LENTIL SOUP: HOW I WAS TAUGHT.
Ingredients
1 large onion (can use leek but if doing that don’t use onion too) Diced
Stick of celery Diced
Carrots (for colour) 5 or 6. Diced
1/4 Turnip (for earthiness but be aware it can be overpowering) (can be substituted with some parsnips). Diced
1 large Potato (doesn’t matter what kind. Is essential to offset the sweetness of the other veg). Diced
Around a quarter of a bag of red lentils
1L of Stock Veg, chicken or Ham (as long as everything is covered along with some more as it goes on)
1 or 2 Bay leaves
Small teaspoon of nutmeg
1 teaspoon of smoked paprika (Mum said this was cause her mum would have used ham hock, which she doesn’t always use but gives it that essence of smokey meatiness)
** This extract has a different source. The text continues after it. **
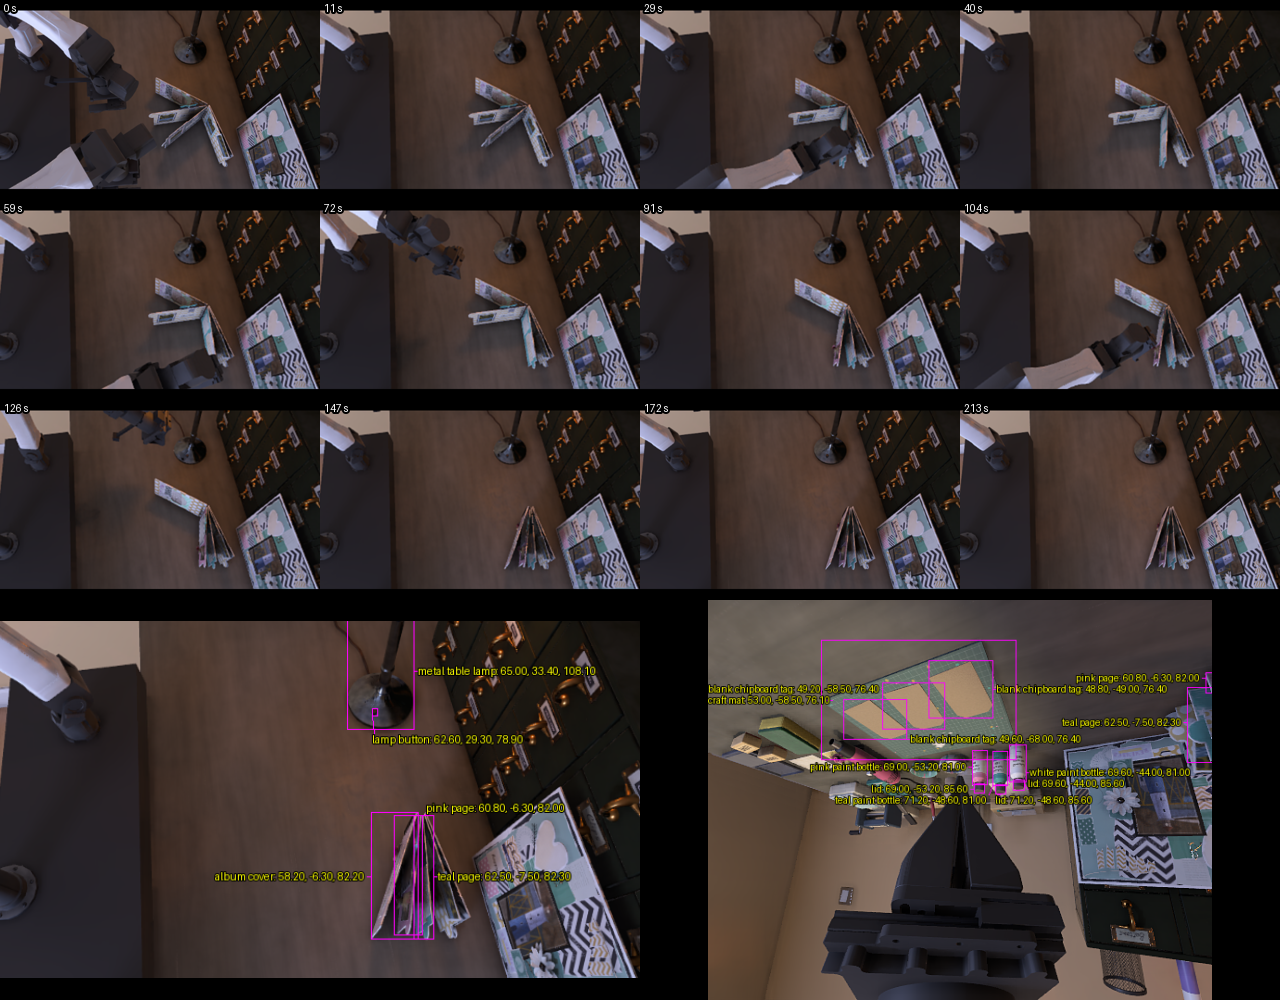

Fresh parsley (a good handful) finely chopped
25g of butter







Method
In a large pot melt your butter and start frying off the celery and onion till softened at medium heat for 5mins
Add carrots, stir, and coat in butter, then the potato, stir and coat, and then your turnip followed by a stir and coat. fry them all off for around 3-5mins
Scrunch in a good helping of salt, cracked pepper, nutmeg, and paprika mixing through the veg for a further 2-3mins
Sprinkle in the red lentils mixing them through to make the other veg become polka dotty.
Pour in your stock and bring to a boil before you add your bay leaf
Bring it down to a simmer and let it bubble away until the veg is soft and the lentils have almost melted away
Remove the bay leave and zuzz, leaving some chunkiness to the pot
Taste, season a little more, add your parsley, taste again see if it needs anything else
Serve in your favorite bowl with or without a satisfying mound of ham hock, or with a sausage roll, or with thick white bread, more parsley, and a swirl of milk for good luck
I’d like you to hear your lentil soup stories as I find they are often filled with such love and comfort. I’ll write about this again as I feel there is more on the topic of lentils to explore. I read that in some cultures lentils symbolise good fortune and renewal which feels fitting to share as the first soup of the year.